In 422 BC or after, before or as a consequence of the Peace of Nicias, Athenians made a special alliance and oath with Bottiaeans. As the inscription reads with the boule and strategoi of Bottiaeans, as well the other archontes of the Bottiaean cities. Not all the names of the cities are legible; only Kalindoia, Tripoiai, Kemakai or Kamakai and Aioleion or Haioleion. This mention of Kalindoia, a city of Mygdonia, means that Bottike may refer either to regions of Mygdonia and Chalcidice, inhabited by Bottiaeans or that Bottiaean cities existed also outside of geographical Bottike.

In early 4th century BC, Bottiaeans are mentioned, for the last time, in a treaty between Amyntas III and the Chalcidians: With the Amphipolitans, Bottiaeans, Acanthians and Mendaeans, they shall not make friendship, neither Amyntas nor the Chalcidians separately, but with common consent;.

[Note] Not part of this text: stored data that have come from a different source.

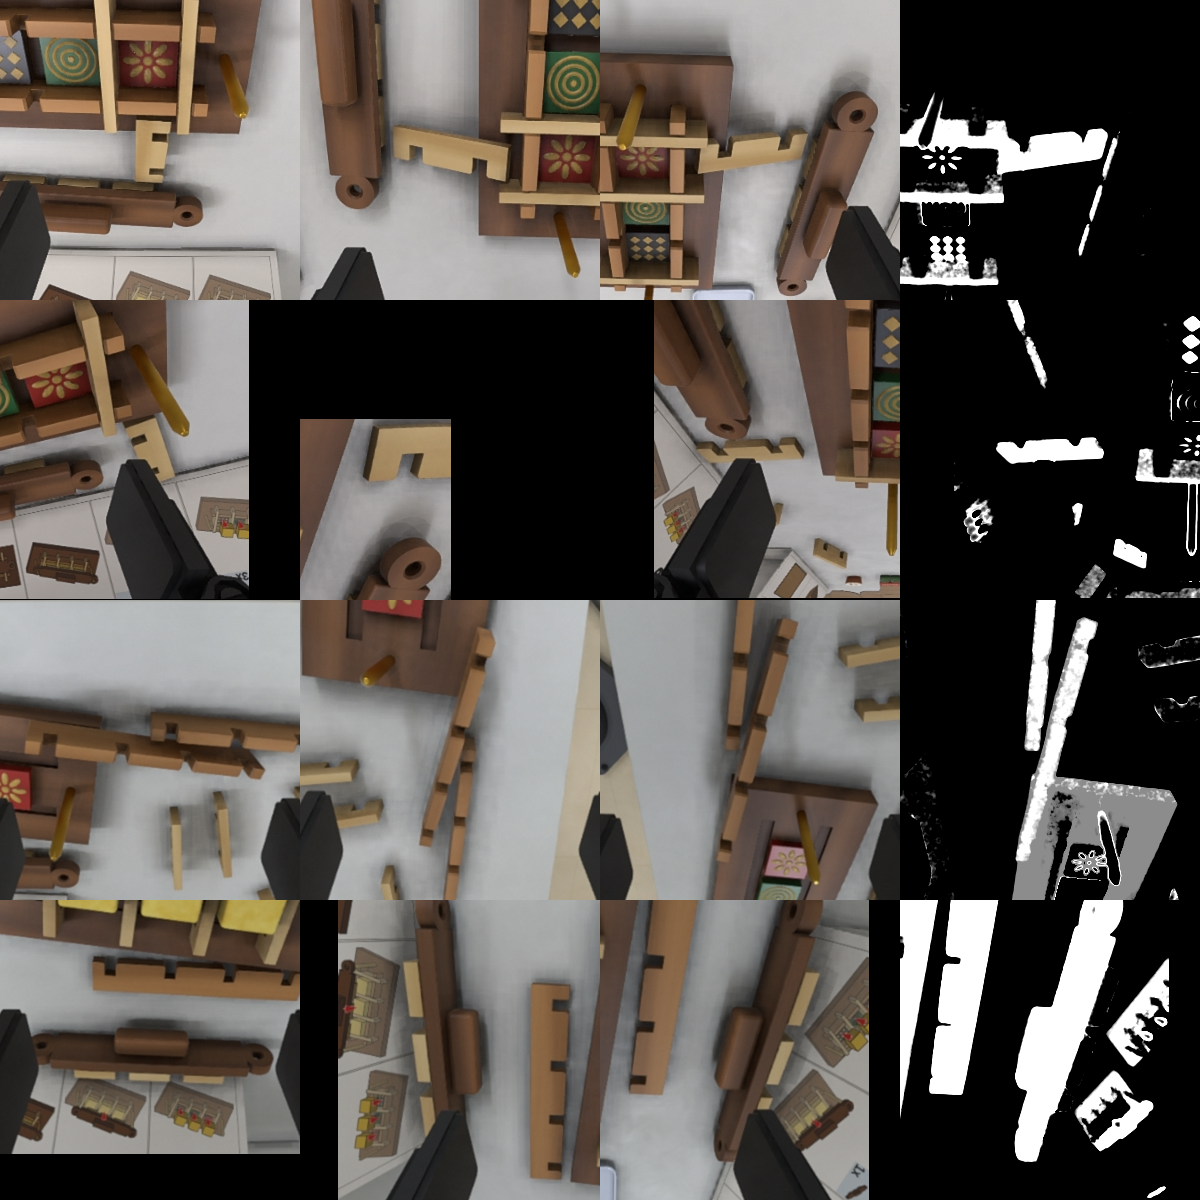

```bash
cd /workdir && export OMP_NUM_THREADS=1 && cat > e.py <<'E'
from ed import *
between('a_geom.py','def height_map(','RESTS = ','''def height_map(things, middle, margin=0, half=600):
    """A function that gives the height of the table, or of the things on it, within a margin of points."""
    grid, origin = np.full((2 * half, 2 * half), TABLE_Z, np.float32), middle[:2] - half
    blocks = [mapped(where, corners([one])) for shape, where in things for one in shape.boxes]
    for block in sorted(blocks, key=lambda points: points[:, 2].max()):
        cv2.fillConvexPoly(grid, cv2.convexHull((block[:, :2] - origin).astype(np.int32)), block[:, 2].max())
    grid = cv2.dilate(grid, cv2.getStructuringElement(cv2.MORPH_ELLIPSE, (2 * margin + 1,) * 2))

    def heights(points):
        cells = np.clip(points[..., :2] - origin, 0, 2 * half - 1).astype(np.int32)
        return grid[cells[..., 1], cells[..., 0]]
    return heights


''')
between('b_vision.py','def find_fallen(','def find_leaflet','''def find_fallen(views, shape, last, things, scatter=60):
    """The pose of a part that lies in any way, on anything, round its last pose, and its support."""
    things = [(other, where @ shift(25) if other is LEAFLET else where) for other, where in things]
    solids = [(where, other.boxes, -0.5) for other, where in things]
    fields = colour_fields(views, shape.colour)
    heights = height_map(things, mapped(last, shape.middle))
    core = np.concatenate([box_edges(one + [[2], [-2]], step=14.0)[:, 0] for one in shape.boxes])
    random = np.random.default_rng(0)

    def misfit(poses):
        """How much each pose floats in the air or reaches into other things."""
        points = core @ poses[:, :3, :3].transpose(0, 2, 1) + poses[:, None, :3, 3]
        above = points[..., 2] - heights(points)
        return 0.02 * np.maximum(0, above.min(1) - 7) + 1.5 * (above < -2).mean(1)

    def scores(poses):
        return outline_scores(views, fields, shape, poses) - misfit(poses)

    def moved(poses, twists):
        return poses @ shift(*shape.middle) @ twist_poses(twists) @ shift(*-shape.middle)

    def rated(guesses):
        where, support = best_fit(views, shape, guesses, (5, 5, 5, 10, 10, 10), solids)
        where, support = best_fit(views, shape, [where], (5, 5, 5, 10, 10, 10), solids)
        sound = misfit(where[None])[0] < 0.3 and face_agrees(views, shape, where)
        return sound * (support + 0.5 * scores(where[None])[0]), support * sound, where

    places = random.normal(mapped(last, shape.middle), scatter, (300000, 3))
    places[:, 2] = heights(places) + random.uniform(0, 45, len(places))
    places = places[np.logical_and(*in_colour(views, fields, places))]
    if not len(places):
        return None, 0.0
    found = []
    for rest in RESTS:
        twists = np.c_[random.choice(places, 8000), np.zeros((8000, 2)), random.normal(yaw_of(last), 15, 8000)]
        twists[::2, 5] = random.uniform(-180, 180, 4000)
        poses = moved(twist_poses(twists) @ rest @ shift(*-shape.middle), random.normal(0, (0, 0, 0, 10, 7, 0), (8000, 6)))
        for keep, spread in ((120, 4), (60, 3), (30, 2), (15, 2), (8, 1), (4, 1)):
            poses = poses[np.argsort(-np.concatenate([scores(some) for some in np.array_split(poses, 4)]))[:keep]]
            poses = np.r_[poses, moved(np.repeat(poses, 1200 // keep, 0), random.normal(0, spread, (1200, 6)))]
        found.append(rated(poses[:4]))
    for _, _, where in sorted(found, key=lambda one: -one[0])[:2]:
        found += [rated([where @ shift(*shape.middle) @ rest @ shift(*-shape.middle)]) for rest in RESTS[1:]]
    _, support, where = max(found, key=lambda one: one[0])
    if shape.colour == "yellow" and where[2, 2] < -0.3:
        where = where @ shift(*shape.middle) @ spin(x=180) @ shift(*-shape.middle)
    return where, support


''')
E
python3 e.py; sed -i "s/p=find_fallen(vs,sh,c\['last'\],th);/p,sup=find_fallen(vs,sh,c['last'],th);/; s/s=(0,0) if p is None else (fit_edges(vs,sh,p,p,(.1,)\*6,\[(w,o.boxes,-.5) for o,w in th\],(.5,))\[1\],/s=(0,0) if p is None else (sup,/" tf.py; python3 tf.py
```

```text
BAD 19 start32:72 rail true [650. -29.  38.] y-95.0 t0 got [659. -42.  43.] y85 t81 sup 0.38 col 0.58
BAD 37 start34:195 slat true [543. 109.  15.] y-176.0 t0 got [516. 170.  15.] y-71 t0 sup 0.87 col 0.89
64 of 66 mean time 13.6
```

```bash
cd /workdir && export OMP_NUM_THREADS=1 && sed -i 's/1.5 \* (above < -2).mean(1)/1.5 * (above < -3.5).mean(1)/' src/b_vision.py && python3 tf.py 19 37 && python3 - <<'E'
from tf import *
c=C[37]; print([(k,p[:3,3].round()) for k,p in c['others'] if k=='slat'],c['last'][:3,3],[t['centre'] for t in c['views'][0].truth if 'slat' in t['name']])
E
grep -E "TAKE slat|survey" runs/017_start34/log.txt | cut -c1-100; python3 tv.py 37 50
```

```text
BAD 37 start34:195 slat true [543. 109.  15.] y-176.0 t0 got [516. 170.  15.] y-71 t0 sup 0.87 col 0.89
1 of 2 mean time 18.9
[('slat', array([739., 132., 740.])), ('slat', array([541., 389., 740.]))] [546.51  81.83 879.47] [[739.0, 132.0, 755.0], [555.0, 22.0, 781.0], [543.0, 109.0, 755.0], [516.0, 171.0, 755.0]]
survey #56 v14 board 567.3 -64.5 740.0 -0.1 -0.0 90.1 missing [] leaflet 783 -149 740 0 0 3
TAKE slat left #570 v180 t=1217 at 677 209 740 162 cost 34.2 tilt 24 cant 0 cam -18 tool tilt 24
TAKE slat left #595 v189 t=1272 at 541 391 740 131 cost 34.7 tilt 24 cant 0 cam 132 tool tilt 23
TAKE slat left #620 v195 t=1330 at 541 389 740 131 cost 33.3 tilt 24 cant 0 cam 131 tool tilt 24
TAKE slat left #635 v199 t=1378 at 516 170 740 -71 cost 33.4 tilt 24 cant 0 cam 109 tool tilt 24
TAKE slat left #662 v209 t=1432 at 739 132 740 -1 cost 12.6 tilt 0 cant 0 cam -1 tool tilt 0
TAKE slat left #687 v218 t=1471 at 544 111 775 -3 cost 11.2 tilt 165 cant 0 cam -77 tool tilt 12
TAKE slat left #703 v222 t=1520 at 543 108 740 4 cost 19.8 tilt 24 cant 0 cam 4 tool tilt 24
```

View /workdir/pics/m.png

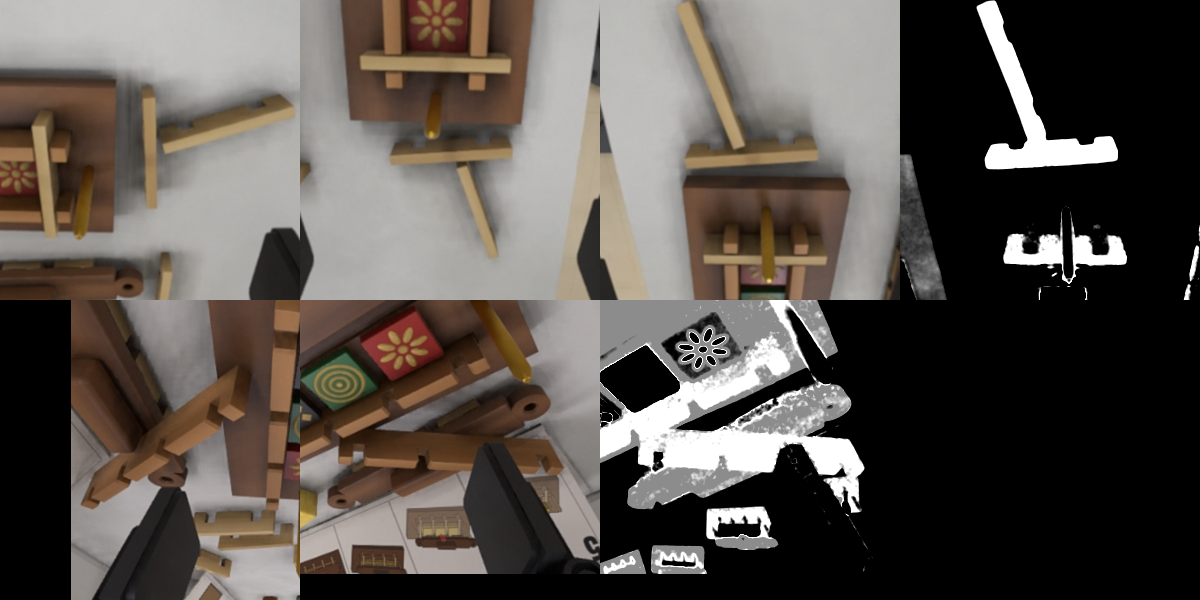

As for the silver and bronze coinage of Bottice (Βοττιαίων, of Bottiaeans) it may be categorized to : 1. the same type of Chalcidian League coins (Apollo or Artemis with cithara or lyre) which means that they were at that time allies of Chalcidians. 2. Demeter and forepart of bull in incuse square.

There were between six and twelve Bottiaean cities: Spartolos, Kalindoia, Kamakai, Tripoiai, Haioleion and Olynthos (until 479). Other six cities can be classified as probable Bottiaean: Kithas, Tinde, Prassilos, Pleume, Sinos and Thamiskos.

==Aftermath==
In the Hellenistic and Roman era the name Bottiaean denotes of the Bottiaea district. In epigraphy, the Macedonians for clarification used the suffix -eatai Βοττεάται Βοττεατῶν, Botteatai, Botteatôn (cf. Italiotes and Egyptiotes). It may refer either to coins or to the inhbabitans of Bottiaea.

The phrase of Stephanus of Byzantium that Nikaea in Bithynia was a colony of Bottiaeans (Bottiaiôn apoikos) may mean that Lysimachus used as colonists population from Bottiaea or Bottike. The citizens of Kalindoia must have been relocated somewhere else, since the city was given to Macedonians. Some towns of Bottike may also have been among the 26 relocated settlements under Cassander for the creation of Thessalonica.